Assumono i ricorrenti che la Corte d’appello avrebbe trascurato di esaminare un fatto decisivo, rappresentato dalla consegna, da parte della G. al R., della documentazione contabile della società, cosicchè, a fronte del “passaggio di consegne” effettuato sin dal giugno 2005, ben prima della presentazione delle contestate dichiarazioni fiscali, nel settembre 2005, doveva essere esclusa la condotta contestata, di mancato deposito delle scritture contabili.

Ora, l’argomento in sè non risulta decisivo, atteso che, da un lato, la responsabilità è stata riconosciuta, in appello, non quale conseguenza della mancata consegna delle scritture contabili ma degli illeciti tributari contestati alla società per l’anno (OMISSIS), periodo in cui era in carica l’amministratore G. ed il C. rivestiva la qualifica di institore, ma operava, secondo quanto accertato in giudizio, come amministratore di fatto della società, e, dall’altro lato, come dedotto dal controricorrente, il Fallimento aveva dedotto, fin dal primo grado, che una fedele ricostruzione della realtà aziendale e delle effettive operazioni economiche effettuate non era stata possibile sia per la mancata consegna delle scritture contabili da parte del R. e del C. sia per l’irregolare tenuta delle scritture contabili da parte della G., per il precedente periodo in cui essa era in carica.

8. Le contestazioni in ordine al vizio di motivazione apparente della decisione impugnata, presenti nei motivi terzo e quarto, sono infondate.

Invero, non ricorre il vizio di motivazione apparente o del tutto carente e contraddittoria apparente (cfr. Cass. S.U. 22232/2016: “la motivazione è solo apparente, e la sentenza è nulla perchè affetta da “error in procedendo”, quando, benchè graficamente esistente, non renda, tuttavia, percepibile il fondamento della decisione, perchè recante argomentazioni obbiettivamente inidonee a far conoscere il ragionamento seguito dal giudice per la formazione del proprio convincimento, non potendosi lasciare all’interprete il compito di integrarla con le più varie, ipotetiche congetture”), avendo la Corte territoriale motivatamente spiegato le ragioni del proprio convincimento, come sopra esposto.
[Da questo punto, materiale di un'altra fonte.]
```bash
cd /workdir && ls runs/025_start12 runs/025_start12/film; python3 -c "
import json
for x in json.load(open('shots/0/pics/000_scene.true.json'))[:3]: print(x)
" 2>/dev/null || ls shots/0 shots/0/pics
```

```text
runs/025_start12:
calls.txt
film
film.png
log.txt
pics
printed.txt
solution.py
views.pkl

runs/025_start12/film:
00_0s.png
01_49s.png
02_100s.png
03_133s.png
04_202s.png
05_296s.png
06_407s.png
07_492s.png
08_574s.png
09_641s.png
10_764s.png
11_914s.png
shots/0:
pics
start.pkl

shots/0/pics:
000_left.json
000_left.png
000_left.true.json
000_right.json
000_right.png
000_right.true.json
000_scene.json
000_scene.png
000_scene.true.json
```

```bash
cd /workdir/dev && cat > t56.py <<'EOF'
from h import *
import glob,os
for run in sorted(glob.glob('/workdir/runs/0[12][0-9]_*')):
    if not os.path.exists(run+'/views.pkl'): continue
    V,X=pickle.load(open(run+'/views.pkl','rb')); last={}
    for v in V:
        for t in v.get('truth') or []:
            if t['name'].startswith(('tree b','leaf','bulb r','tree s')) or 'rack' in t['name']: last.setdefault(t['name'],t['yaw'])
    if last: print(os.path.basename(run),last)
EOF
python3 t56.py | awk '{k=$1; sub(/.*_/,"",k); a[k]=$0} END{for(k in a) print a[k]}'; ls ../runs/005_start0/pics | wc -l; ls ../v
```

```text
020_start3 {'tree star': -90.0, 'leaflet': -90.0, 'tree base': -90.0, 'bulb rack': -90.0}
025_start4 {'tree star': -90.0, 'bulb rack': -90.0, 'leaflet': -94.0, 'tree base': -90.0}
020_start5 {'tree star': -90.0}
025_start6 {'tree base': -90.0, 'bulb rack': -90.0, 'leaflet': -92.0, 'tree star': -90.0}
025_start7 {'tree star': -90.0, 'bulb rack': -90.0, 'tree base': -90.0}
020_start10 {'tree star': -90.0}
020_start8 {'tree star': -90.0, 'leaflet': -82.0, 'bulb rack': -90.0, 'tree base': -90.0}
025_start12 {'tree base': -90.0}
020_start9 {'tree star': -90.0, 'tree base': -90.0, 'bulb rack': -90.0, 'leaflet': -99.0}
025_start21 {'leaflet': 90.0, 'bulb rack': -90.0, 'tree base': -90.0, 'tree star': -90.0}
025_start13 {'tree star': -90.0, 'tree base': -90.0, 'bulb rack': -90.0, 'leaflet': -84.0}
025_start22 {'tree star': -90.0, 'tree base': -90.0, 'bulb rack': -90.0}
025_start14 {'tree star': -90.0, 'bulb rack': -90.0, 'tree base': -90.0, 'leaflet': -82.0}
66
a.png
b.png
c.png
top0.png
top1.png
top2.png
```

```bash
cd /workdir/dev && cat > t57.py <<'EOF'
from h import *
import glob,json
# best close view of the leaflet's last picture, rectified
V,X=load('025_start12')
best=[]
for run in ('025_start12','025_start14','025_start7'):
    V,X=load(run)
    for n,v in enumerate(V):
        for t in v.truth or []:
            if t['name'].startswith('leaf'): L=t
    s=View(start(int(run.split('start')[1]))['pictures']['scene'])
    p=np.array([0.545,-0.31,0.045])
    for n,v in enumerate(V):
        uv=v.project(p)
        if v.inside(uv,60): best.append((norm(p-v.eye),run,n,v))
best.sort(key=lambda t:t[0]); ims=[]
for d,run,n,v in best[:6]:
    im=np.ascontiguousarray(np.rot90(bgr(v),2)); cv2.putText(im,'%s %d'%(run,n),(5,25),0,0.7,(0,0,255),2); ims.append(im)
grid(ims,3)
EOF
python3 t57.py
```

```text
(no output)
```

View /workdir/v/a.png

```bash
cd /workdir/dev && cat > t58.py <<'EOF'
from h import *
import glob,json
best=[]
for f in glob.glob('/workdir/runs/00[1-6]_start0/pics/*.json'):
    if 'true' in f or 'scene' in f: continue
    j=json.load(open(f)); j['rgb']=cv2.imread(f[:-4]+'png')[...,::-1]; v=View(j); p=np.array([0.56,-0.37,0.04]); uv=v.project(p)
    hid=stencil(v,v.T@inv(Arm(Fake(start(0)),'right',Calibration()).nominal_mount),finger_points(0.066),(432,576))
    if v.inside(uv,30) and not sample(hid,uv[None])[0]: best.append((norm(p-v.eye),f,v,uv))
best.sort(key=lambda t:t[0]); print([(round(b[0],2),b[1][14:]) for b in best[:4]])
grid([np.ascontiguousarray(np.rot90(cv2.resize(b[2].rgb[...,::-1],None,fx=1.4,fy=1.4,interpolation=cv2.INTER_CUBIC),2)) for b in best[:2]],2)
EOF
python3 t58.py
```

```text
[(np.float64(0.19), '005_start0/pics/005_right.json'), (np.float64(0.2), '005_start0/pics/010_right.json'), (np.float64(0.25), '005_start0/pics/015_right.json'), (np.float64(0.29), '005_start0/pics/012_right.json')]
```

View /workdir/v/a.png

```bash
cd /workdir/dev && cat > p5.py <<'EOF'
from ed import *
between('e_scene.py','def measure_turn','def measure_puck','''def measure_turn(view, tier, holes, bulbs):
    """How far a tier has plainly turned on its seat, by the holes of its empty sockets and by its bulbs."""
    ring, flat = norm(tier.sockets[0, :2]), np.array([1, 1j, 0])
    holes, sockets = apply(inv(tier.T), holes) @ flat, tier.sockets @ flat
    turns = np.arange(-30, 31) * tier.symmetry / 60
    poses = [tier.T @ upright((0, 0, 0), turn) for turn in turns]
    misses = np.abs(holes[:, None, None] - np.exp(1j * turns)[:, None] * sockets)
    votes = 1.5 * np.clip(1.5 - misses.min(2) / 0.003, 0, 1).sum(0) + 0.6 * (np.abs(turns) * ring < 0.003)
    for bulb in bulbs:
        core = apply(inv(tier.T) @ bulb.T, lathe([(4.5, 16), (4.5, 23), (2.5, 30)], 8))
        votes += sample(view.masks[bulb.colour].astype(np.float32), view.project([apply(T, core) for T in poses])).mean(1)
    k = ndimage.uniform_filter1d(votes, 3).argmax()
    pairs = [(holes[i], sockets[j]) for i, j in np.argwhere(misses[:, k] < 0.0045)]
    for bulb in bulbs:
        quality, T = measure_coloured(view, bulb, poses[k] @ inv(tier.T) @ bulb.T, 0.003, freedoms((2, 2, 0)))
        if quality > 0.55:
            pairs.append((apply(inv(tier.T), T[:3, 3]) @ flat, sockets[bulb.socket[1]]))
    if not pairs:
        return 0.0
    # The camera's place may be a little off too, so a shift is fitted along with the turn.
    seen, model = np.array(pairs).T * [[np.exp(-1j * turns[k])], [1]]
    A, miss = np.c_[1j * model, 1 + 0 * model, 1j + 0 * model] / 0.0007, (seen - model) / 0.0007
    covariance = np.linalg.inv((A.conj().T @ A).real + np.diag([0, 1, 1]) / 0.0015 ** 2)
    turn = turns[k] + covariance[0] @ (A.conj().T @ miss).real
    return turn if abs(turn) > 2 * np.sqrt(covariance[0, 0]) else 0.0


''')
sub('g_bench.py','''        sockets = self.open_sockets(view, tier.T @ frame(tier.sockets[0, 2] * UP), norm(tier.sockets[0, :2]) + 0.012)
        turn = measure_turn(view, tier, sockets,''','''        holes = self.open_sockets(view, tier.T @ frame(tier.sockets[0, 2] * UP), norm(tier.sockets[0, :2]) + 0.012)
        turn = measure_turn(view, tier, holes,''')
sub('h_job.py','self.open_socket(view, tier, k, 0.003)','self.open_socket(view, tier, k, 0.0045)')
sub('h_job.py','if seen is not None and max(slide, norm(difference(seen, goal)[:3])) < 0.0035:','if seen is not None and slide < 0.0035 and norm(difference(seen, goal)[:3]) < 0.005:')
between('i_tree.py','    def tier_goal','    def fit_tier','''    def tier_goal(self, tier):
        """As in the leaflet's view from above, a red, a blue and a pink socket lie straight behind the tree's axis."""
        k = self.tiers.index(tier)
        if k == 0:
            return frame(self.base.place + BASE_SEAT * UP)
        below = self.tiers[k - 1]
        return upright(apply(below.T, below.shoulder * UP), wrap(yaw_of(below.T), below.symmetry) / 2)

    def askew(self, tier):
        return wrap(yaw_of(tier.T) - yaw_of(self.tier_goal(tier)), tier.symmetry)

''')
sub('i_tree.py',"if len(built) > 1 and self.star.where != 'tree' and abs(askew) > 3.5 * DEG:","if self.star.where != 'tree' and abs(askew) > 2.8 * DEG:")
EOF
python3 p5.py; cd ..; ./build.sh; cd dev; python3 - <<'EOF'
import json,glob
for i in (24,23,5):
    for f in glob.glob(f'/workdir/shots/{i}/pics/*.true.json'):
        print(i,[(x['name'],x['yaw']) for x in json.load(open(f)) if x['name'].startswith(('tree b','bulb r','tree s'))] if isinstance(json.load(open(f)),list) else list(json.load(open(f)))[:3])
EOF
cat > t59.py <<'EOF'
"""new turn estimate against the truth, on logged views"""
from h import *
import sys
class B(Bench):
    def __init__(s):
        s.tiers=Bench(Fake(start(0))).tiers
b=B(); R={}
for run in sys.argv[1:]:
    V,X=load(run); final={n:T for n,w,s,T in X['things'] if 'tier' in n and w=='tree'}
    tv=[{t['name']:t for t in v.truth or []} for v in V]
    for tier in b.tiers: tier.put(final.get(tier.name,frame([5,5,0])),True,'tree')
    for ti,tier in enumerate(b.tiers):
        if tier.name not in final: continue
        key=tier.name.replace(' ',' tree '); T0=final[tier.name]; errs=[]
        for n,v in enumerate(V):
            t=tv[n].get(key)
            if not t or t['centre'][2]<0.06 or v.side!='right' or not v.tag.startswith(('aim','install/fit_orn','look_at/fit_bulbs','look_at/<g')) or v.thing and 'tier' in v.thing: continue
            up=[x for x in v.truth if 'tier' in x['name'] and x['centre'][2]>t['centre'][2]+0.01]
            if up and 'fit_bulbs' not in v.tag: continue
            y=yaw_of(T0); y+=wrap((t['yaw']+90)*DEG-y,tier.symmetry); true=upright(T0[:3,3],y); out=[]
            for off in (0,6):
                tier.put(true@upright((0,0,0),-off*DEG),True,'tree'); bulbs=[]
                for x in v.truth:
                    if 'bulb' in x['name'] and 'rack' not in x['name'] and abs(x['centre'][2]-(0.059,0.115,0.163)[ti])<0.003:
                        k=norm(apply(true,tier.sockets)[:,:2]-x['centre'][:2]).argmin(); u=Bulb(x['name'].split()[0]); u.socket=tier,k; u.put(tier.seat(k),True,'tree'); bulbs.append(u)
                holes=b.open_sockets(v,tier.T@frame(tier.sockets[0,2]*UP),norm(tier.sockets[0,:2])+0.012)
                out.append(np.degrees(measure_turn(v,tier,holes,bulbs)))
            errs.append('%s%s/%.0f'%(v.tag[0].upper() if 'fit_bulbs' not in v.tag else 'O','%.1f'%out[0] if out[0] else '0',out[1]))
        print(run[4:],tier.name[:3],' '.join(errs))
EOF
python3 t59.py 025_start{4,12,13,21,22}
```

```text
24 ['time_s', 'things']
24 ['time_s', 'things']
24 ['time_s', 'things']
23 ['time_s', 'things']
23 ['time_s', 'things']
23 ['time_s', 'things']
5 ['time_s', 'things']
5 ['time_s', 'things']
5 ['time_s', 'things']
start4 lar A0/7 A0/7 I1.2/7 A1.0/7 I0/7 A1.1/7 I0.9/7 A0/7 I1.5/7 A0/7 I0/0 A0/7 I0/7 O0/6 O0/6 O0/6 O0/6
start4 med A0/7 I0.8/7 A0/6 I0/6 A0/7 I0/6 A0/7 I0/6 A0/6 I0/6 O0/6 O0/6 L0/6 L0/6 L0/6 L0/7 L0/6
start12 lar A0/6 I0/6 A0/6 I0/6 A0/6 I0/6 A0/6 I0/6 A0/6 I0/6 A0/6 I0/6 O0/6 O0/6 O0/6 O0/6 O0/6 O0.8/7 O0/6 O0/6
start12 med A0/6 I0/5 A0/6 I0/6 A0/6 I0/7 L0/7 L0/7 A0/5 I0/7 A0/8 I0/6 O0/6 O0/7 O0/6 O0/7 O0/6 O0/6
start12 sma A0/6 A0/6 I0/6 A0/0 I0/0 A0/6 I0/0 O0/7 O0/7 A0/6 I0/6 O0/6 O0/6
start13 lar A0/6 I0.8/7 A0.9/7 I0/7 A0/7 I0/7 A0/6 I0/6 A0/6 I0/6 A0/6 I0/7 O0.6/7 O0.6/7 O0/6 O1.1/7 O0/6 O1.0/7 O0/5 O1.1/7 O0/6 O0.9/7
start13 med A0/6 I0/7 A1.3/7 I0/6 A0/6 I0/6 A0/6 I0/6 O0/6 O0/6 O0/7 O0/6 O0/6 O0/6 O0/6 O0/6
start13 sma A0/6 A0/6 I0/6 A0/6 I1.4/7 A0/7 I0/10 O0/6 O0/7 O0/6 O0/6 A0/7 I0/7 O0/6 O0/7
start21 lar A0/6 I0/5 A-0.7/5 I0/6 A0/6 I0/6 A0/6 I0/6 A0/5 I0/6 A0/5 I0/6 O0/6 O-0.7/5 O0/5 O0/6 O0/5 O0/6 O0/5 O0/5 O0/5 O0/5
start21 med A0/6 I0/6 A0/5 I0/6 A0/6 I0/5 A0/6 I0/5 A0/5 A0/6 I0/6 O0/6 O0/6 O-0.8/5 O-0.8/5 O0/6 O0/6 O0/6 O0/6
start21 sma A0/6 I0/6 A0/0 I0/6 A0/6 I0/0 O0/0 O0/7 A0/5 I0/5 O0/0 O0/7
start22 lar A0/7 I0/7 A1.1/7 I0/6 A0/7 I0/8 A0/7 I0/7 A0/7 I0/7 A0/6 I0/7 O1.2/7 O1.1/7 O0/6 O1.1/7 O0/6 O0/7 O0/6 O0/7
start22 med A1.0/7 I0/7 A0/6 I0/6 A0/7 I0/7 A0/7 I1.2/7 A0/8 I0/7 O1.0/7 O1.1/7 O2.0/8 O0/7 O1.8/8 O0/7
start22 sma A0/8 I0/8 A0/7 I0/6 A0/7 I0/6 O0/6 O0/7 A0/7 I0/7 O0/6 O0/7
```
9. Per tutto quanto sopra esposto, va respinto il ricorso.

Le spese, liquidate come in dispositivo, seguono la soccombenza.

PQM

La Corte respinge il ricorso; condanna i ricorrenti, in solido, al pagamento delle spese processuali del presente giudizio di legittimità, liquidate in complessivi Euro 10.000,00, a titolo di compensi, oltre 200,00 per esborsi, nonchè al rimborso forfetario delle spese generali, nella misura del 15%, ed agli accessori di legge.

Ai sensi del D.P.R. n. 115 del 2002, art. 13, comma 1 quater, dà atto della ricorrenza dei presupposti processuali per il versamento da parte dei ricorrenti dell’importo a titolo di contributo unificato, pari a quello dovuto per il ricorso, ove dovuto, a norma dello stesso art. 13, comma 1 bis.

Così deciso in Roma, nella camera di consiglio, il 17 febbraio 2021.